- Associated Press - Sunday, February 7, 2016

MOUNT VERNON, Wash. (AP) - The sounds and smells in the hills north of Baker Lake rivaled those of an auto racetrack as snowmobilers prepared to take off along Forest Service Road 13.

Members of the Northwest Glacier Cruisers snowmobile club weren’t happy about the rain and gravel they encountered in the parking lot. More snow is always better, they said.

Still, club veterans and newcomers came together along with some snowmobilers from as far away as Oregon to participate in the club’s annual poker run fundraiser.

Some ride snowmobiles for the rush of it. Others for access to great scenery. And some, simply because their parents do.

That was the case for 7-month-old Silas Ronhaar, who was bundled up and strapped to the chest of her mom Jessica Ronhaar for the ride.

Several club members said they have always included their children in their snowmobiling adventures.

“My kids were sitting between our legs in front of us (when they were little),” club president Dana Gerdes said.

Kevin Hoglund of Burlington remembers riding with his family when he was young.

“I started riding snowmobiles when I was 5. I’m 47 now,” he said.

Whatever the reason for starting, club members agree it’s easy to get hooked on snowmobiling.

“The only thing that keeps me going in the wintertime when it’s raining is knowing it’s snowing up above and we’re going to head for the hills come Saturday. It breaks up the doldrums of winter in western Washington,” Gerdes said.

He has been club president for three years.

“I wanted to do it to give back to the sport that my family loves and that I have loved for years,” Gerdes said. “This is a wonderful sport to be involved with.”

Jeni Huffstetler said the scenery she has seen while snowmobiling is unlike anything else.

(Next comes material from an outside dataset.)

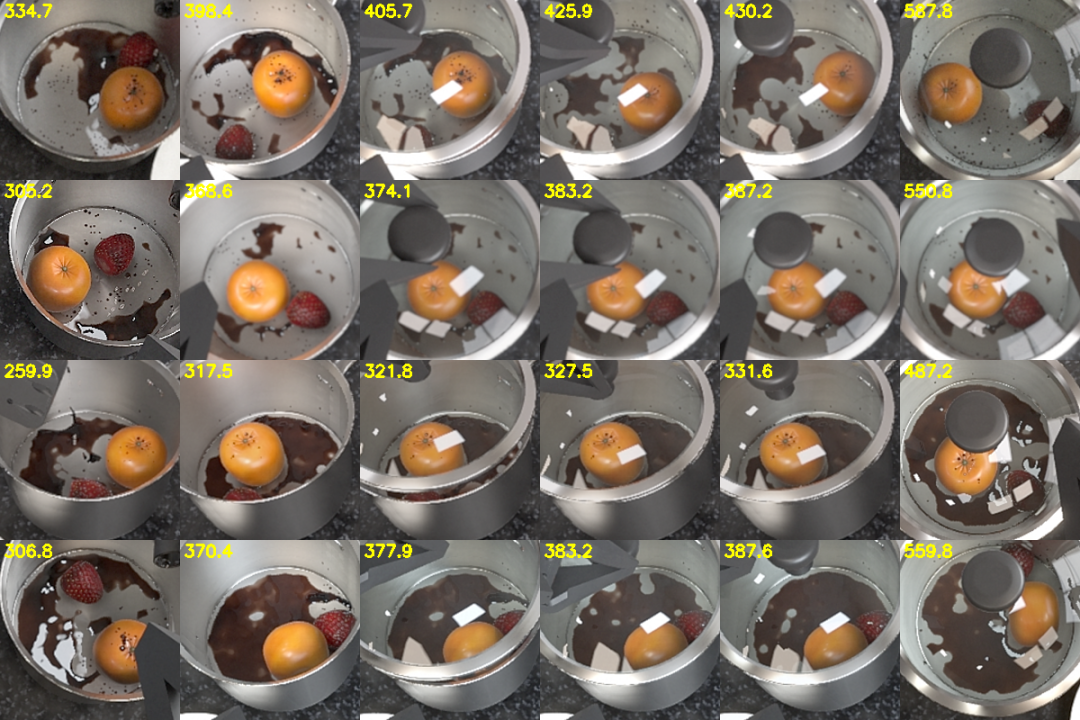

Tucked in the hills between Highway 20 and Mount Baker, Forest Service Road 13 offers views of Baker in the distance on clear days.

The group celebrated as fresh snow began to fall that morning, and at the end of the seven-mile journey to the club’s warming hut, the snowpack was thick, with blue undertones.

Delicate icicles lined the roof of the cabin-like hut, named Ploug’s Place after one of the club’s longest-standing members, Doug Ploug. Ploug donated the materials to build the hut, club secretary Tina Shields said.

Inside the hut a fire crackled and gear - helmets, hats, gloves and coats - were hung from pegs and rafters to dry.

While warming up in the hut, Lacey Lawson signed the club’s guest book.

Lawson came up from Portland with Shawn Meyers and Andrew Vanzee to ride with the Northwest Glacier Cruisers for the first time.

The three, who are friends from high school, can’t turn down a good ride and poker run, Lawson said.

Outside, dozens of snowmobiles were parked alongside the hut. Children climbed snow berms and rode plastic sleds back down.

In the distance, Anthony Ronhaar coached his 3-year-old daughter Cierra on how to drive her miniature snowmobile.

Behind the hut, club members fired up barbecue grills and served lunch before rallying the young club members for some training from the Northwest Avalanche Center.

“The cool thing about winter recreation is that it can be such a family outing,” said Jeff Hambelton of the Northwest Avalanche Center. “That’s the cool thing about being here - seeing three generations out here together.”

Six youngsters ages 5 to 15 gathered around to learn about snowpack, avalanches and companion rescue.

Two of them, 5-year-old Dregan Kortlever and 8-year-old Isabelle Kortlever, were at the event with their father and grandfather.

But here, with the Northwest Glacier Cruisers, it’s like everyone is family.

“The people you meet are wonderful and it’s amazing to see the kids like Cierra learning to ride,” Huffstetler said.

For Drew Peters, who moved to Anacortes from Hawaii last year, the poker run marked his third ride with the club. Still, he felt just like one of the pack, he said.

Mike Couch, who is on the Lyman Town Council, is also involved with the club.

He remembers going on his first snowmobile ride on Mount Baker with a friend in 1989. A decade later, he bought his own snowmobile.

He served as club president for five years, and still delivers the barbecue and cooking equipment for events, including the annual poker run.

Shields has fond memories of the giant snowcat snow vehicle Couch uses to haul the equipment up to the warming hut.

On July 2, 2011, that snowcat carried some of Shields’ family and friends up to a spot on the road with a special view for her wedding day. Her and husband Tom Shields snowmobile together and wanted to get married on the mountain, she said.

She also has long-standing family ties to the club.

Her father, Dick Pitman, was one of the original club trustees when it was founded in 1967, she said.